Berita

Ilustrasi. (Foto: Dokumentasi DPMPTSP DKI Jakarta)

Bisnis

Realisasi Investasi DKI Tembus Rp270,9 Triliun Sepanjang 2025

SABTU, 17 JANUARI 2026 | 02:59 WIB | LAPORAN: ADITYO NUGROHO

Provinsi DKI Jakarta kembali menunjukkan perannya sebagai magnet utama investasi dalam negeri. Berdasarkan data Kementerian Investasi dan Hilirisasi/ Badan Koordinasi Penanaman Modal (BKPM) RI, sepanjang Januari-Desember 2025, realisasi investasi Penanaman Modal Dalam Negeri (PMDN) di Jakarta mencapai Rp175,3 triliun. 

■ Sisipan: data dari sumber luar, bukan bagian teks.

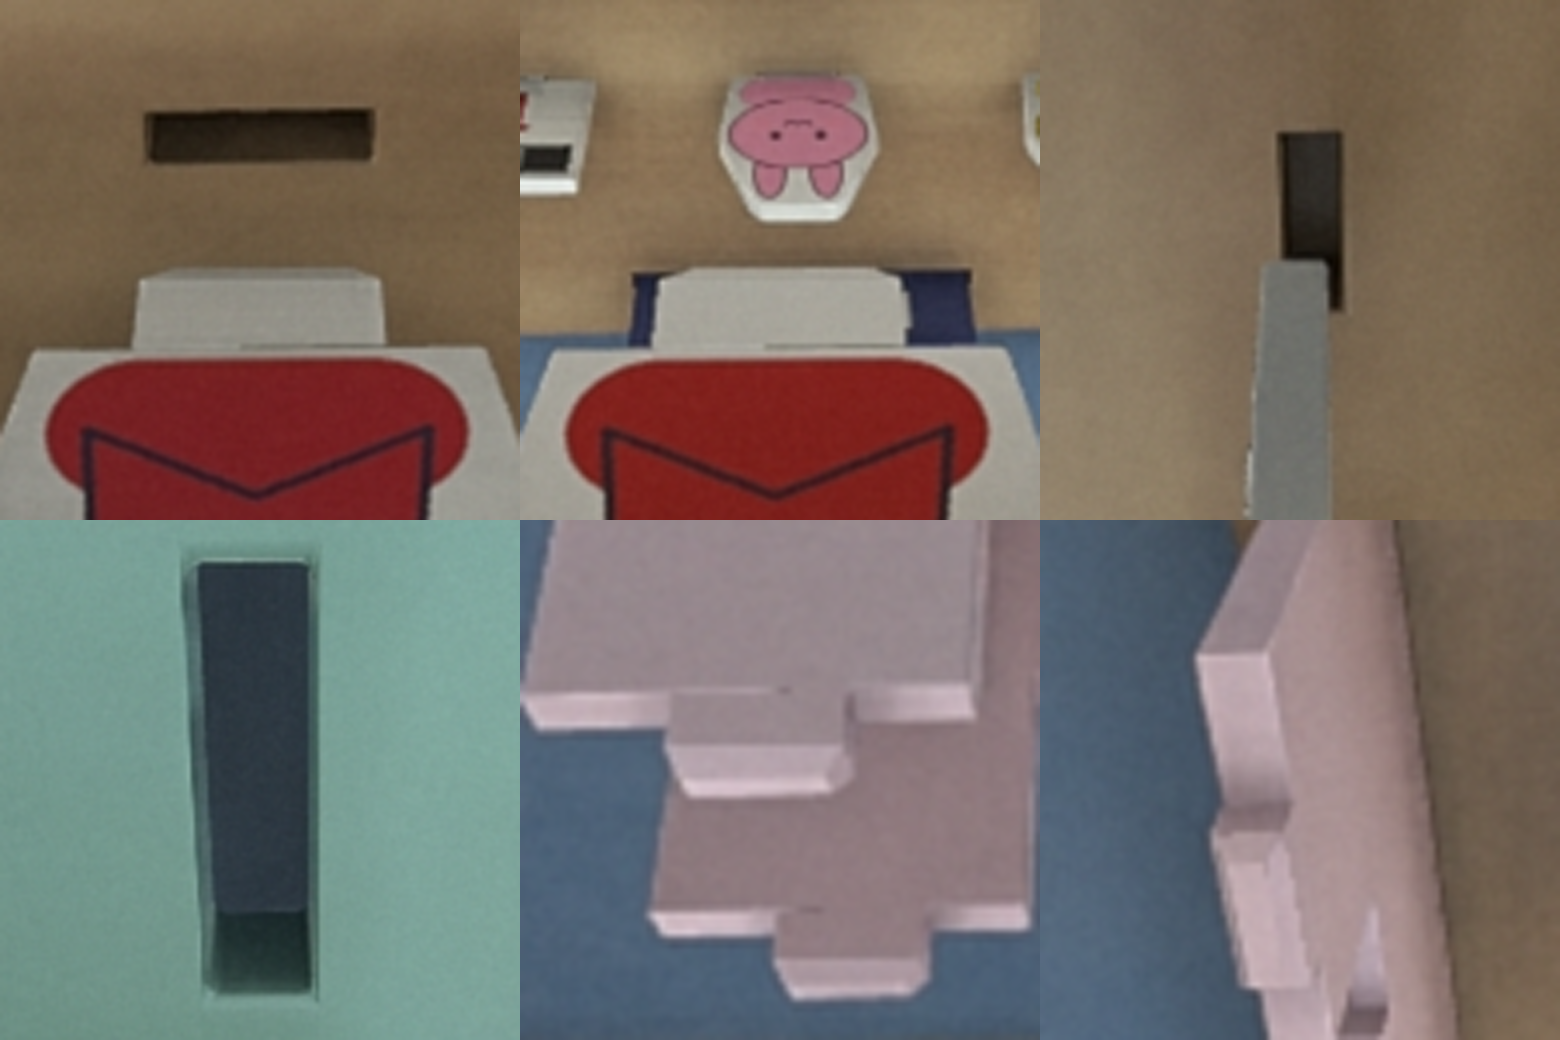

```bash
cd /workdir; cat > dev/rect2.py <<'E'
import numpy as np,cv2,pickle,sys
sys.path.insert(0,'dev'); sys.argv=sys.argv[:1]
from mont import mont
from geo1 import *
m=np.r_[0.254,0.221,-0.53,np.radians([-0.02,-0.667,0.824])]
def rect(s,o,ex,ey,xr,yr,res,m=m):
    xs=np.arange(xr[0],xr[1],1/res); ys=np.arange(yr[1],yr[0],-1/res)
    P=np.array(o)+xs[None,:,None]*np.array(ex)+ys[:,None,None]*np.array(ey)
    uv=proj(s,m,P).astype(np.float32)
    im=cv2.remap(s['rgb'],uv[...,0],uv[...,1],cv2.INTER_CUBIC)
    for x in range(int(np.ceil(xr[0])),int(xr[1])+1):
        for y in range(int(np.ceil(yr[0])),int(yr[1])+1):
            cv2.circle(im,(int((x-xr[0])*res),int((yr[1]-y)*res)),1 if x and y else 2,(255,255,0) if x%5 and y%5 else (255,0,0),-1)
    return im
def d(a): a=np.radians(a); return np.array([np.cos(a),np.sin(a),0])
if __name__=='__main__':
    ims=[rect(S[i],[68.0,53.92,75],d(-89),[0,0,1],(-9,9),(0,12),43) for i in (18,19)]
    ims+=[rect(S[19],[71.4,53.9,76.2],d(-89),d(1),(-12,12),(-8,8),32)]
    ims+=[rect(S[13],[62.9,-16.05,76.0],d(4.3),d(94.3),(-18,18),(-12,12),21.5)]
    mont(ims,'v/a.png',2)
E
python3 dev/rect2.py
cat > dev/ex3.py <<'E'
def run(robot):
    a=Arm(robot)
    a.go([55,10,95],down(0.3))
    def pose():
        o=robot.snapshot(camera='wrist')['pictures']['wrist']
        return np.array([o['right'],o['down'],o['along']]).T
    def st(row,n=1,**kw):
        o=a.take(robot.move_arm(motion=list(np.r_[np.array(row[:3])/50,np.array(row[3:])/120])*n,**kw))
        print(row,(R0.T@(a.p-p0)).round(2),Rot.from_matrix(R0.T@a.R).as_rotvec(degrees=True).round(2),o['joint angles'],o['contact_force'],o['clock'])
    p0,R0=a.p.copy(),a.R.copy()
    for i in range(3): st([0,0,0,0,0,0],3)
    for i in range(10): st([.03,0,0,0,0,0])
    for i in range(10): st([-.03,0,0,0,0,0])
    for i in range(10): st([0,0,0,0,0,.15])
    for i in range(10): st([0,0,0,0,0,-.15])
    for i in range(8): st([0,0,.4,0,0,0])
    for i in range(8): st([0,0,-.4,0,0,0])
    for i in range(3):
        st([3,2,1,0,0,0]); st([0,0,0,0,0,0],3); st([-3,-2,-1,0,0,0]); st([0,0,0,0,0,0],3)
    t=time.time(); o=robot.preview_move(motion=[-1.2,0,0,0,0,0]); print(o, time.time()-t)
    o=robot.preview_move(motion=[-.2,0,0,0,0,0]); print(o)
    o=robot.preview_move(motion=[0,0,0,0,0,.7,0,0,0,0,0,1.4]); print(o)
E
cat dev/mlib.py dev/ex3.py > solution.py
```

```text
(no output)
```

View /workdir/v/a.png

Capaian ini menempatkan Jakarta sebagai daerah dengan realisasi PMDN tertinggi secara nasional.

Kepala Dinas Penanaman Modal dan Pelayanan Terpadu Satu Pintu (DPMPTSP) Provinsi DKI Jakarta, Heru Hermawanto, mengungkapkan capaian tersebut mencerminkan tingginya tingkat kepercayaan investor terhadap iklim usaha dan prospek ekonomi Jakarta. Heru menegaskan, peningkatan realisasi investasi Jakarta tidak hanya didorong oleh kemudahan layanan perizinan, tetapi juga oleh kebijakan insentif investasi serta penguatan pengendalian dan pengawasan kegiatan usaha.


“Alhamdulillah, tahun 2025 ini PMDN di Jakarta kembali menempati peringkat pertama secara nasional. Capaian ini merupakan hasil sinergi kebijakan Pemerintah Provinsi DKI Jakarta, termasuk arahan Bapak Gubernur DKI Jakarta, Pramono Anung, dalam memperkuat ekosistem investasi,” ungkap Heru dalam keterangan tertulis yang diterima redaksi di Jakarta, Jumat, 16 Januari 2026.

Selain PMDN, Heru menyebut realisasi Penanaman Modal Asing (PMA) di DKI Jakarta juga menunjukkan kinerja positif dengan nilai mencapai 6,0 miliar Dolar AS atau setara Rp95,6 triliun. Capaian ini menjadi indikator kuat atas kepercayaan investor global terhadap stabilitas ekonomi serta konsistensi kebijakan investasi di Jakarta.

“DPMPTSP DKI Jakarta secara aktif mendorong realisasi investasi melalui pemberian insentif investasi yang terarah, promosi peluang investasi strategis, serta pendampingan kepada pelaku usaha. Upaya ini bertujuan memastikan investasi tidak hanya terealisasi, tetapi juga berjalan sesuai ketentuan dan memberikan dampak ekonomi nyata,” jelas Heru.

Secara kumulatif, realisasi investasi PMDN dan PMA di DKI Jakarta sepanjang tahun 2025 mencapai Rp270,9 triliun, atau setara 14,0 persen dari total realisasi investasi nasional. Angka tersebut meningkat 12,0 persen secara year on year dibandingkan tahun 2024 yang tercatat sebesar Rp241,9 triliun.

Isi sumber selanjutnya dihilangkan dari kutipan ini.